Small Business Tax Q&A: May ’18
New tax break for going solo
Q. Does the new deduction for pass-through entities also apply to self-employed individuals? J.M.J., Mansfield, Ohio
A. Yes. This deduction is available to sole proprietors as well as individuals who own interests in pass-through entities like S corporations, partnerships and limited liability companies (LLCs). But the new deduction, which takes effect in 2018, is causing a great deal of confusion. Generally, you’re entitled to a maximum deduction of 20% of qualified business income (QBI), but it’s reduced if your income exceeds certain thresholds. It also depends on whether you’re in a personal service business (e.g., medicine or law). These taxpayers may get no deduction above the stated income levels.

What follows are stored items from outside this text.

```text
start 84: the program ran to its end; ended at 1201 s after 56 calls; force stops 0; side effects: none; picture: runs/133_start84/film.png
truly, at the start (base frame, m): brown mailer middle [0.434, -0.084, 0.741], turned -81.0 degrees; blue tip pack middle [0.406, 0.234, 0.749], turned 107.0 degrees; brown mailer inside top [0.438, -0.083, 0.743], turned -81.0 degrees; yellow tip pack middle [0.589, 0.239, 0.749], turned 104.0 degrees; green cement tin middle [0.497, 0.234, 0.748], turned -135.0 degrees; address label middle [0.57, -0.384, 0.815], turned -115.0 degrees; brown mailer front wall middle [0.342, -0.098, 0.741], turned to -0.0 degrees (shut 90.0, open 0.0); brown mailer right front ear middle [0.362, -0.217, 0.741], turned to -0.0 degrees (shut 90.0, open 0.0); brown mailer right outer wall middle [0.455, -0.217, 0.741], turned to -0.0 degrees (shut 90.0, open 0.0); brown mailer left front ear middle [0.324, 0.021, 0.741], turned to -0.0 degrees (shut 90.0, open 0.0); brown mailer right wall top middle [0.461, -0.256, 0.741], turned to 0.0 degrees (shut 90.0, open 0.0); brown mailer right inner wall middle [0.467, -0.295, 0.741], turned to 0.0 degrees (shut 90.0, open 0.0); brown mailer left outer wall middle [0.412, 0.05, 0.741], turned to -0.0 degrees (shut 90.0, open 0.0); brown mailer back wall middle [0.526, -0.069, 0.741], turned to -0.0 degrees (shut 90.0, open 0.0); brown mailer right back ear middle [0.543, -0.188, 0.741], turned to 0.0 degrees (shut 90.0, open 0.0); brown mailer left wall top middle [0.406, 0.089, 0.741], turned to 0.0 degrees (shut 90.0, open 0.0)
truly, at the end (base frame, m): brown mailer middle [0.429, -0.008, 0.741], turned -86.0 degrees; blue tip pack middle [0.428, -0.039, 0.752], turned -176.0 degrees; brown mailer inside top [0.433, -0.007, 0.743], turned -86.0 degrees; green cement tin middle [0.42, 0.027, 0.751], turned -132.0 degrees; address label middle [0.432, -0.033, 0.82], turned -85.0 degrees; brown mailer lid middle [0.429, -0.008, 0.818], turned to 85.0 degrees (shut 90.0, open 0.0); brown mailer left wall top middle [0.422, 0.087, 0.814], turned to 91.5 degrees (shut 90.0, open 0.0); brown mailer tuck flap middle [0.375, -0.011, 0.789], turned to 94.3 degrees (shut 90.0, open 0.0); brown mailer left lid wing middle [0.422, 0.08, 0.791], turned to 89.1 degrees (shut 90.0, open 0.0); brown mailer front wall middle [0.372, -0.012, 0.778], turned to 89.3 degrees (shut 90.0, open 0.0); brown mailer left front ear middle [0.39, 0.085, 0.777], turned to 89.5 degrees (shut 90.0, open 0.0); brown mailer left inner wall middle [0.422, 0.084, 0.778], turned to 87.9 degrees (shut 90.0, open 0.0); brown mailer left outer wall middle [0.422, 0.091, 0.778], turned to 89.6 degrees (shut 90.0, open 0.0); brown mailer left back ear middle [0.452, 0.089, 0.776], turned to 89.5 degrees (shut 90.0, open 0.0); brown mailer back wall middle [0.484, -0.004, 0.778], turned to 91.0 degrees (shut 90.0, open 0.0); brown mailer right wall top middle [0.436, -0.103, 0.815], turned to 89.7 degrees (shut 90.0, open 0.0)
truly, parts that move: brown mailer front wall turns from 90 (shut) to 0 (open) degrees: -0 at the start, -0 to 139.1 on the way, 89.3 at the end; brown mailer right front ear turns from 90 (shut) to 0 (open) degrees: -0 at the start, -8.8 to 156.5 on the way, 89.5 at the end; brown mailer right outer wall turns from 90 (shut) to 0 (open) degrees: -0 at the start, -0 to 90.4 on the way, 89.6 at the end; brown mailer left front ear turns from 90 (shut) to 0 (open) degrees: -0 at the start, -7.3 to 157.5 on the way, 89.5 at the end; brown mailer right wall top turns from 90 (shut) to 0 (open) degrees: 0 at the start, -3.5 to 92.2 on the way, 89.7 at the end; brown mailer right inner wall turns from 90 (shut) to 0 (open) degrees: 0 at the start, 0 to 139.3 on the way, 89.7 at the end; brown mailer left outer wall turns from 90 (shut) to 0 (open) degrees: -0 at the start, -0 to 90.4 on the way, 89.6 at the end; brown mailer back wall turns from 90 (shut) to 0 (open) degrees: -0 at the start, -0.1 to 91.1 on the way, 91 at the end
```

Tip: The IRS is expected to issue more guidance in the near future.
A house sale divided still stands
Q. Can you still claim the home sale exclusion if you’re paid in a few installments? S.H, Newport, R.I.
A. Yes. To qualify for the home sale exclusion, however, you still must have owned and used the home as your principal residence for at least two of the previous five tax years. The maximum exclusion is $250,000 for single filers and $500,000 for joint filers. Any excess is taxable at capital gains rates. With an installment sale, the applicable portion of the excess gain is taxed in the years when payments are received.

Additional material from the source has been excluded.